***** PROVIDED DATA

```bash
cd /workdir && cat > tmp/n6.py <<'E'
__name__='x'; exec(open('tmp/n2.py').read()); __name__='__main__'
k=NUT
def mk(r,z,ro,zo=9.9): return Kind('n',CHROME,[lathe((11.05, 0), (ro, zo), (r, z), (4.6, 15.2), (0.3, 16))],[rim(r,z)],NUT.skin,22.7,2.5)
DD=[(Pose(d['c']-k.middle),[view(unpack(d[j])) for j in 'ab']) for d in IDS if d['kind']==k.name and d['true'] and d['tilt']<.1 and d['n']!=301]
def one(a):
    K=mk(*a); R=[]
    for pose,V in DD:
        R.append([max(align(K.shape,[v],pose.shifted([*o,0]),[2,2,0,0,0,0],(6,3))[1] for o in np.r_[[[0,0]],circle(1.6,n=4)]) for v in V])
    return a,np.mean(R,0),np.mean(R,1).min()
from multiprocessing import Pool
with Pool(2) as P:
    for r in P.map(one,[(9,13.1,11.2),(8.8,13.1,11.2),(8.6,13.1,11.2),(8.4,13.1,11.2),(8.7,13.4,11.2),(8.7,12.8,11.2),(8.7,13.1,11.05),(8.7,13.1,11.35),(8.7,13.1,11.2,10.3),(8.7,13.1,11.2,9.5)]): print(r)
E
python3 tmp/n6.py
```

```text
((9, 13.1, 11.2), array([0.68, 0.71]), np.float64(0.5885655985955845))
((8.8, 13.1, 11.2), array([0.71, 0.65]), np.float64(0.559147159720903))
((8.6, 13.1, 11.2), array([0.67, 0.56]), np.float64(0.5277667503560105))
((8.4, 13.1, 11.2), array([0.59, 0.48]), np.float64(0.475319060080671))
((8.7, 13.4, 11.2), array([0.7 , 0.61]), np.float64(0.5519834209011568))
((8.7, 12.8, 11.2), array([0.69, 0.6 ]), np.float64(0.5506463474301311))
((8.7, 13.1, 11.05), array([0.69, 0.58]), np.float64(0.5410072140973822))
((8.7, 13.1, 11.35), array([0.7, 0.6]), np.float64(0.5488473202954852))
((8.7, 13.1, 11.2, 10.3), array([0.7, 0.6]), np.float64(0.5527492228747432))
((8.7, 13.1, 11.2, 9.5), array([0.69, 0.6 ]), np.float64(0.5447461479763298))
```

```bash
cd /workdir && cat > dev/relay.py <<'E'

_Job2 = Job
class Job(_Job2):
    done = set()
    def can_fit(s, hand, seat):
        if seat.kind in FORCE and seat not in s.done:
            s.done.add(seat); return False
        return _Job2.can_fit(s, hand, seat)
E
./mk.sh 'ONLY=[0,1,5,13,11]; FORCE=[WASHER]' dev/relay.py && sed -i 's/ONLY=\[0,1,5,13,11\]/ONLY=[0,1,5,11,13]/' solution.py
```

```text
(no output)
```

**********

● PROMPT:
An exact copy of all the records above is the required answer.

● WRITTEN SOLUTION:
```bash
cd /workdir && cat > tmp/n6.py <<'E'
__name__='x'; exec(open('tmp/n2.py').read()); __name__='__main__'
k=NUT
def mk(r,z,ro,zo=9.9): return Kind('n',CHROME,[lathe((11.05, 0), (ro, zo), (r, z), (4.6, 15.2), (0.3, 16))],[rim(r,z)],NUT.skin,22.7,2.5)
DD=[(Pose(d['c']-k.middle),[view(unpack(d[j])) for j in 'ab']) for d in IDS if d['kind']==k.name and d['true'] and d['tilt']<.1 and d['n']!=301]
def one(a):
    K=mk(*a); R=[]
    for pose,V in DD:
        R.append([max(align(K.shape,[v],pose.shifted([*o,0]),[2,2,0,0,0,0],(6,3))[1] for o in np.r_[[[0,0]],circle(1.6,n=4)]) for v in V])
    return a,np.mean(R,0),np.mean(R,1).min()
from multiprocessing import Pool
with Pool(2) as P:
    for r in P.map(one,[(9,13.1,11.2),(8.8,13.1,11.2),(8.6,13.1,11.2),(8.4,13.1,11.2),(8.7,13.4,11.2),(8.7,12.8,11.2),(8.7,13.1,11.05),(8.7,13.1,11.35),(8.7,13.1,11.2,10.3),(8.7,13.1,11.2,9.5)]): print(r)
E
python3 tmp/n6.py
```

```text
((9, 13.1, 11.2), array([0.68, 0.71]), np.float64(0.5885655985955845))
((8.8, 13.1, 11.2), array([0.71, 0.65]), np.float64(0.559147159720903))
((8.6, 13.1, 11.2), array([0.67, 0.56]), np.float64(0.5277667503560105))
((8.4, 13.1, 11.2), array([0.59, 0.48]), np.float64(0.475319060080671))
((8.7, 13.4, 11.2), array([0.7 , 0.61]), np.float64(0.5519834209011568))
((8.7, 12.8, 11.2), array([0.69, 0.6 ]), np.float64(0.5506463474301311))
((8.7, 13.1, 11.05), array([0.69, 0.58]), np.float64(0.5410072140973822))
((8.7, 13.1, 11.35), array([0.7, 0.6]), np.float64(0.5488473202954852))
((8.7, 13.1, 11.2, 10.3), array([0.7, 0.6]), np.float64(0.5527492228747432))
((8.7, 13.1, 11.2, 9.5), array([0.69, 0.6 ]), np.float64(0.5447461479763298))
```

```bash
cd /workdir && cat > dev/relay.py <<'E'

_Job2 = Job
class Job(_Job2):
    done = set()
    def can_fit(s, hand, seat):
        if seat.kind in FORCE and seat not in s.done:
            s.done.add(seat); return False
        return _Job2.can_fit(s, hand, seat)
E
./mk.sh 'ONLY=[0,1,5,13,11]; FORCE=[WASHER]' dev/relay.py && sed -i 's/ONLY=\[0,1,5,13,11\]/ONLY=[0,1,5,11,13]/' solution.py
```

```text
(no output)
```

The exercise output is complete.